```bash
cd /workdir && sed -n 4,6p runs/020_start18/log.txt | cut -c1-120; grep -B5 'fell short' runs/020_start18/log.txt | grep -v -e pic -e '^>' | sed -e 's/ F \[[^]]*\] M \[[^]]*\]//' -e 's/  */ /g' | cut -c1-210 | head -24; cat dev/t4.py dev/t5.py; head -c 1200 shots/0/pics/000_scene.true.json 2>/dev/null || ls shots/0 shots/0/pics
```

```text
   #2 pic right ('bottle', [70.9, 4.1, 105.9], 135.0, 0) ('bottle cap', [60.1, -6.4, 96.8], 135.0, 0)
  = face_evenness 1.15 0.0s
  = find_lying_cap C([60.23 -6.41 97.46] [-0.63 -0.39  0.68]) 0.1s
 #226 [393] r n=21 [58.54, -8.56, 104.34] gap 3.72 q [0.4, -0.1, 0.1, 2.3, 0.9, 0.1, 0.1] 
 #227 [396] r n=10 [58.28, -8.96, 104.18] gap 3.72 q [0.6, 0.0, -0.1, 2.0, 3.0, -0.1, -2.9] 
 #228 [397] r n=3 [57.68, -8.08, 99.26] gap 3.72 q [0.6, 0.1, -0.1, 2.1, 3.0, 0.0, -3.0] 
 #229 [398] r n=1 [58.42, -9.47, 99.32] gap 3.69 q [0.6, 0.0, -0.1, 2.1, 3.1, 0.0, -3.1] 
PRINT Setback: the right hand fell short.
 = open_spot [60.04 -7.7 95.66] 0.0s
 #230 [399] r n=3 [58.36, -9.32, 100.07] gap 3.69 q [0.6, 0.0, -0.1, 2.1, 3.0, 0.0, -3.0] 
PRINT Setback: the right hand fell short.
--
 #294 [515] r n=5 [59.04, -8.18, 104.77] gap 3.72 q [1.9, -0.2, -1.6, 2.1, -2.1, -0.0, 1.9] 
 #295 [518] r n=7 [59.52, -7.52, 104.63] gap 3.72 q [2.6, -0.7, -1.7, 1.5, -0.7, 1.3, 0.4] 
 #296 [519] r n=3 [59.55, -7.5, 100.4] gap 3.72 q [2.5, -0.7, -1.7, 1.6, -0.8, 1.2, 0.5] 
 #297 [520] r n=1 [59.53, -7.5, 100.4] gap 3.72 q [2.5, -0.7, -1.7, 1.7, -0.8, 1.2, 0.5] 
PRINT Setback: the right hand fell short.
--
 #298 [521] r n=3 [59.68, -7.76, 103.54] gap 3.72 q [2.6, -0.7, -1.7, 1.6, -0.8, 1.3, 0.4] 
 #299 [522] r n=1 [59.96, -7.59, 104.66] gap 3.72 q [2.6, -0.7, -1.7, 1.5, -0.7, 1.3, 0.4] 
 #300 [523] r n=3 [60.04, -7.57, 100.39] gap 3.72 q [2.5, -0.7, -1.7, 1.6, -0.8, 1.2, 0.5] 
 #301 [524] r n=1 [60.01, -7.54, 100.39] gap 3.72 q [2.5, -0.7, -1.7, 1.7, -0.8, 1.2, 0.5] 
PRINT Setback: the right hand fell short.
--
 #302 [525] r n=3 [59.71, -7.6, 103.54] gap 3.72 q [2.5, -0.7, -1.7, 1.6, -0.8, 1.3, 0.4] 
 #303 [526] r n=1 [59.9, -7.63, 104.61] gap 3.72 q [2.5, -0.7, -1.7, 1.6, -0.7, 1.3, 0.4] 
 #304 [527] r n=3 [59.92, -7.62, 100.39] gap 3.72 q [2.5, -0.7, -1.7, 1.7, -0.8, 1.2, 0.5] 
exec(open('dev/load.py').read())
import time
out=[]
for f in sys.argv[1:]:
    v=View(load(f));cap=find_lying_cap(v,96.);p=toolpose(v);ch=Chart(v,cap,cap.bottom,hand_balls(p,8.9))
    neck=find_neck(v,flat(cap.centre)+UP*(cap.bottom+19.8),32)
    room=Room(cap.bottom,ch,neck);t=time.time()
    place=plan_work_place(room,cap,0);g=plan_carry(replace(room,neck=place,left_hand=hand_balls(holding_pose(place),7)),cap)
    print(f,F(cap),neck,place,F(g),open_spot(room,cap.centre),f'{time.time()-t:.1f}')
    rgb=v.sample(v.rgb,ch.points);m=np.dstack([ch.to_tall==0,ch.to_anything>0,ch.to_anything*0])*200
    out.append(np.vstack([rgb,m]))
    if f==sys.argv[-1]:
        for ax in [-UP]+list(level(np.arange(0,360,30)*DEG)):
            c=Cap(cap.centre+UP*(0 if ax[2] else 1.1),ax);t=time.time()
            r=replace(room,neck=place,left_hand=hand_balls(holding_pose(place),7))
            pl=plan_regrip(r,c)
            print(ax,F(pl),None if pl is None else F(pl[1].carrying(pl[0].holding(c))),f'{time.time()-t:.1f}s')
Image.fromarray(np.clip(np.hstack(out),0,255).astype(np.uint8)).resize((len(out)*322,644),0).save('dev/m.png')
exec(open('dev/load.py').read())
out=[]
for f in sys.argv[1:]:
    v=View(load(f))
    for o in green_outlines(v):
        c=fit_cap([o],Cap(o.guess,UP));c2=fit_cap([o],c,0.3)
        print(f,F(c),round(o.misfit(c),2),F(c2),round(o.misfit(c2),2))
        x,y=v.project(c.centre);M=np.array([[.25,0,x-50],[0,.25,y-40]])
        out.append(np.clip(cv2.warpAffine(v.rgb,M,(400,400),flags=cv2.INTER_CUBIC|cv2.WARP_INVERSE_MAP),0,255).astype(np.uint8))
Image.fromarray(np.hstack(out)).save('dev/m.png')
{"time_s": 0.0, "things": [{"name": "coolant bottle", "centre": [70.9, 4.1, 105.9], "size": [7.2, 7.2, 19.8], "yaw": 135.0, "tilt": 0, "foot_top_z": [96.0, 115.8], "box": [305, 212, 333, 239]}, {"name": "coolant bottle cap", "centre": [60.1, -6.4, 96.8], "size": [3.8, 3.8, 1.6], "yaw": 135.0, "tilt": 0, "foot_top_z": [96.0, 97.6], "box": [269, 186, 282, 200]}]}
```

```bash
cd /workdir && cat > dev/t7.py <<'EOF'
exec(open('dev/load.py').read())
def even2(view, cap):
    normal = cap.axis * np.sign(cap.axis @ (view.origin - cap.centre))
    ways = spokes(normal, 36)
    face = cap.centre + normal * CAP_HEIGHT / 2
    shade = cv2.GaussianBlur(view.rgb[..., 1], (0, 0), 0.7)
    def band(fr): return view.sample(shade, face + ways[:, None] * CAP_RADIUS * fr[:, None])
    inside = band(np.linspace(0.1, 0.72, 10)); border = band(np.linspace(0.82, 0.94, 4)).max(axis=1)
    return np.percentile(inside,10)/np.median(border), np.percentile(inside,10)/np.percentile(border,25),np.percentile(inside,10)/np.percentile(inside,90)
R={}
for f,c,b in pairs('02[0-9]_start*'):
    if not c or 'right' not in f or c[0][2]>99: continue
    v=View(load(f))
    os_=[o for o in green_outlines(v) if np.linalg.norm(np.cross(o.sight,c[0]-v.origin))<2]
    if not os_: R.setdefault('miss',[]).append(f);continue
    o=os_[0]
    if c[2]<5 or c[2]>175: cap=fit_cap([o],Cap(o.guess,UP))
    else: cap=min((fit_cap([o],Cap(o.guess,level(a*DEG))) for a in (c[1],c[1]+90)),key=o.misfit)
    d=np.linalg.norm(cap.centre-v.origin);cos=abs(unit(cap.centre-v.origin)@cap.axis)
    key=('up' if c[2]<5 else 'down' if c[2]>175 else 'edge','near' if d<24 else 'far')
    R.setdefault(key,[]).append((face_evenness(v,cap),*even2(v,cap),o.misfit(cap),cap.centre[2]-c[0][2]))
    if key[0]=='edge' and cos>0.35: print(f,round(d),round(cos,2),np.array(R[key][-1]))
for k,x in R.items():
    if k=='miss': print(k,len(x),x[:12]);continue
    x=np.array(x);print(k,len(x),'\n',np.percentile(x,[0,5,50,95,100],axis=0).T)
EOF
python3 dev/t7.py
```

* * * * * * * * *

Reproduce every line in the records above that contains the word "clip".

Image.fromarray(np.clip(np.hstack(out),0,255).astype(np.uint8)).resize((len(out)*322,644),0).save('dev/m.png')
        out.append(np.clip(cv2.warpAffine(v.rgb,M,(400,400),flags=cv2.INTER_CUBIC|cv2.WARP_INVERSE_MAP),0,255).astype(np.uint8))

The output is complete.